General and Administrative
--------------------------

     General and administrative expenses primarily consist of administrative
personnel expenses, facilities costs, professional fees, bad debt expenses and
other related operating expenses. The decrease in general and administrative
expenses for the three and nine months ended September 30, 2000 is primarily
attributable to a decrease in bad debt expense. The Company is continuing its
efforts to reduce North American operating expenses and expects its general and
administrative expenses to continue to decrease in total for 2000 as compared to
1999.

Product Development
-------------------

     Product development expenses, which primarily consist of personnel and
support costs, are charged to operations in the period incurred. The increase in
product development expenses for the three and nine months ended September 30,
2000 is primarily due to increased expenditures devoted to the Company's focus
on next generation video game console platforms.
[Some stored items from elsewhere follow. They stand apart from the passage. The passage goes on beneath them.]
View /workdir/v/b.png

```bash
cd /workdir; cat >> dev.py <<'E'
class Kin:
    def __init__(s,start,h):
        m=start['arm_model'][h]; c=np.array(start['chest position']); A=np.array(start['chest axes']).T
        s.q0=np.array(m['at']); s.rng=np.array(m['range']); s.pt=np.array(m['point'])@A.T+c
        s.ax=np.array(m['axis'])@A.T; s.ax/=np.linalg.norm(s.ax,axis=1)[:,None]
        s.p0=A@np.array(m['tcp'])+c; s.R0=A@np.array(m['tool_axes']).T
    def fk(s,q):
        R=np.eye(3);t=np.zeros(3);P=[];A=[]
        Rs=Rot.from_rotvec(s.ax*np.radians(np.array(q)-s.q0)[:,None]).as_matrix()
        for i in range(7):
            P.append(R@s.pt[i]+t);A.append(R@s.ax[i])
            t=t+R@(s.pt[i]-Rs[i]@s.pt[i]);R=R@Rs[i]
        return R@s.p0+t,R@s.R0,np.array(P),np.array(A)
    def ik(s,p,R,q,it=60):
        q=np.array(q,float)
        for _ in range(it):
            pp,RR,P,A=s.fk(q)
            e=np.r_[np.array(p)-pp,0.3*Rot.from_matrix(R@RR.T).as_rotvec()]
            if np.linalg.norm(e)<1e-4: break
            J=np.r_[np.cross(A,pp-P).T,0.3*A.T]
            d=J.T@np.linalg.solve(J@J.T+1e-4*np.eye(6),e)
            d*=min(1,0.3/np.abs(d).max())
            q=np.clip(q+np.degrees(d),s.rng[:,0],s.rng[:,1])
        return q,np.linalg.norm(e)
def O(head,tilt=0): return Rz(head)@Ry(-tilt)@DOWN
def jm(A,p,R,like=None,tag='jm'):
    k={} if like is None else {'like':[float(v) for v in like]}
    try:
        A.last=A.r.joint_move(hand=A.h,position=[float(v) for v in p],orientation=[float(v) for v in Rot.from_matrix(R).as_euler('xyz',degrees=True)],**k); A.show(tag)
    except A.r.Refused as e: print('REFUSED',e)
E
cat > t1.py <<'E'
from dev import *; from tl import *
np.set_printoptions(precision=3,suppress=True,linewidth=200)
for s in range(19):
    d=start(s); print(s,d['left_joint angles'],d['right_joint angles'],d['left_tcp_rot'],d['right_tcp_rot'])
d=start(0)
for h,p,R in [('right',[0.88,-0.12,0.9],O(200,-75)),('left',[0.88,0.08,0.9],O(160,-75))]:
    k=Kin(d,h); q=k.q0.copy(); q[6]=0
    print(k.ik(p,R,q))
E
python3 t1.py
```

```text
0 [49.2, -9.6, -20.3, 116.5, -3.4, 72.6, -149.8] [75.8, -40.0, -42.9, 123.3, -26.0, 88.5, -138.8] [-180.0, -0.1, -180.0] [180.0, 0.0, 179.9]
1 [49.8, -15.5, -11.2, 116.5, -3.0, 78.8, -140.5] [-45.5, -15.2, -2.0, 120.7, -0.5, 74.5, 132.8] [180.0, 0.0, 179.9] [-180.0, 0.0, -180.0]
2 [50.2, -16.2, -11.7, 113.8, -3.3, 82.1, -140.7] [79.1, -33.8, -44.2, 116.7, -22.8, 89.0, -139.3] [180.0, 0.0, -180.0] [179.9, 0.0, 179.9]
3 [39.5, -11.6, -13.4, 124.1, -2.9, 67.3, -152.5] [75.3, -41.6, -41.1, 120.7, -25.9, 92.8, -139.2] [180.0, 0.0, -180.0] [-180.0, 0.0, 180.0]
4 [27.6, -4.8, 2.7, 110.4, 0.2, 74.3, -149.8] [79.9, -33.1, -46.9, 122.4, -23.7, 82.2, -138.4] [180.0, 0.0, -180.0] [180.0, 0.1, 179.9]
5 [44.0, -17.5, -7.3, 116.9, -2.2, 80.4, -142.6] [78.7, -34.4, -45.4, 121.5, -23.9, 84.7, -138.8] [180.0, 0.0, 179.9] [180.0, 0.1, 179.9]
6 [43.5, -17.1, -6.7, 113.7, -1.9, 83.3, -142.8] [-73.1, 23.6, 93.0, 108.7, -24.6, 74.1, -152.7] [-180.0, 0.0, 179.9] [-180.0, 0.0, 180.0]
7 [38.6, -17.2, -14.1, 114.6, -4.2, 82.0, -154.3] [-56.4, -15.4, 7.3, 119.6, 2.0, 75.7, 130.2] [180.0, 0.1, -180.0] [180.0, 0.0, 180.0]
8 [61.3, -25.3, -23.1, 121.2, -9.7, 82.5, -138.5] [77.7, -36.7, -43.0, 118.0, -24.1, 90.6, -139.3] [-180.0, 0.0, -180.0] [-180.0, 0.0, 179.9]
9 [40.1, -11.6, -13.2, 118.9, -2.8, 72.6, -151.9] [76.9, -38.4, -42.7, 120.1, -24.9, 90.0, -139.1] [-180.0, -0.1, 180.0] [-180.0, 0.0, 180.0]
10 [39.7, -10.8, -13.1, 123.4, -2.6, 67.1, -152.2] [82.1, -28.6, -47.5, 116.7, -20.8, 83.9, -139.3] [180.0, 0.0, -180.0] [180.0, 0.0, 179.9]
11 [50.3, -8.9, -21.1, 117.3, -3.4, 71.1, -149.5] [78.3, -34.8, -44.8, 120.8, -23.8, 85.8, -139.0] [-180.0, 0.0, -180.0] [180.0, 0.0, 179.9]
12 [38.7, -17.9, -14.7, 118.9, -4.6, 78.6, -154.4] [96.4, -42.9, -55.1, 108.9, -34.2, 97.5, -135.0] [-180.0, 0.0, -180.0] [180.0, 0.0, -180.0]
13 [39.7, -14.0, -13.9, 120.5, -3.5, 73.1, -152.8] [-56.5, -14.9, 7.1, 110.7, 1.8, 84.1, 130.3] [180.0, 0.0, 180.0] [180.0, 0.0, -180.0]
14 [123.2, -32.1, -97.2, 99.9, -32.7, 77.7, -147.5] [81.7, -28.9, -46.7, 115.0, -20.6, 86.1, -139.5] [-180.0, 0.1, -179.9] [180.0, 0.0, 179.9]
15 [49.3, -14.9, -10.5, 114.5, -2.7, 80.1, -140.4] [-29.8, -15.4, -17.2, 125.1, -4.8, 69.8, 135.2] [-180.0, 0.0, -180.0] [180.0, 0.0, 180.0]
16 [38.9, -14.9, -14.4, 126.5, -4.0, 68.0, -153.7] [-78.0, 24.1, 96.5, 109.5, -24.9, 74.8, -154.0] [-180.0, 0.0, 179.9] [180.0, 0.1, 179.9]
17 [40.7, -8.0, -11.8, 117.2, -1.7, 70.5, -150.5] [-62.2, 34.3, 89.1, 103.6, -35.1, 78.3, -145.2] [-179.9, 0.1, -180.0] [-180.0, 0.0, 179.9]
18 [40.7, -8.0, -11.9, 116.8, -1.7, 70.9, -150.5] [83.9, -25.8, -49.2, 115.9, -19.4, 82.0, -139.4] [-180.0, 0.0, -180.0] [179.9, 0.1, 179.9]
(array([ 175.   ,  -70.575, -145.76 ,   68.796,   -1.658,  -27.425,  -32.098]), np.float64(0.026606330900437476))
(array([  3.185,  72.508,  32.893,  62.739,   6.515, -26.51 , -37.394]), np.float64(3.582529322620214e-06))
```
The Company expects its product
development expenses to continue to increase in total for 2000 as compared to
1999.

Other Operating Expense
-----------------------

         Other operating expenses are primarily one-time expenses associated
with the operations of the Company. During the three and nine months ended
September 30, 2000 the Company did not incur any other operating expenses. Other
operating expenses of $3.3 million and $4.9 million for the three and nine
months ended September 30, 1999, respectively, were due primarily to the
anticipated asset valuation and restructuring charge in connection with the
Company's reductions in its European operations. Included in these amounts was a
$2.7 million provision to cover certain minimum operating charges payable to
Virgin which did not repeat in 2000. In addition, the Company recorded severance
expense for the departure of the Company's former president during the nine
months ended September 30, 1999.

Other Expense, net
------------------

     Other expense consists primarily of interest expense on the Company's line
of credit and foreign currency exchange transaction losses. Other expense
increased in the three months ended September 30, 2000 compared to the same
period in 1999 due to higher foreign currency exchange transaction losses
incurred in connection with European distribution, which were offset partially
by decreased interest expense on lower average borrowings under the Company's
line of credit. The decrease in the nine months ended September 30, 2000
compared to the same period in 1999 was due to decreased interest expense on
lower average borrowings under the Company's line of credit which was offset
partially by foreign currency exchange transaction losses incurred in connection
with European distribution.

Liquidity and Capital Resources

     The Company has funded its operations to date primarily through the use of
lines of credit and equipment leases, through cash generated by the private sale
of securities, from the proceeds of its initial public offering and from
operations.

     As of September 30, 2000 the Company's principal sources of capital
included cash of $0.6 million, $4.9 million available under the Company's
financial institution line of credit expiring in April 2001 and $5 million
available under the Company's supplemental line of credit with Titus expiring in
May 2001. The Company has been notified by Titus, our principal stockholder,
that they believe that they are no longer obligated to fund the $5 million line
of credit they extended in April 2000. The Company's outstanding borrowings on
the financial institution line of credit was $16.2 million with no stand by
letters of credit outstanding at September 30, 2000. As of September 30, 2000,
the Company's availability under its financial institution line of credit was
$5.5 million. The line of credit bears interest at the London Interbank Offered
Rate plus 4.87 percent (11.49 percent as of September 30, 2000). Under the terms
of the line of credit, the Company has maximum availability for borrowings and
letters

                                       16
<PAGE>

of credit up to $25 million based in part upon qualifying receivables and
inventory. Within the overall credit limit, the line of credit also provides
that the Company may borrow up to $7 million in excess of its borrowing base.
Under the line of credit the Company is required to maintain a $5 million
personal guarantee by the Company's Chairman and Chief Executive Officer
("Chairman") and a $20 million corporate guarantee provided by Titus. In
connection with the $20 million corporate guarantee provided by Titus, if the
Company defaults under the terms of the line of credit agreement, and the
financial institution demands Titus to pay on its corporate guarantee, Titus may
have the right to receive additional shares of the Company's Common Stock upon
conversion of their Preferred Stock, as discussed in more detail below.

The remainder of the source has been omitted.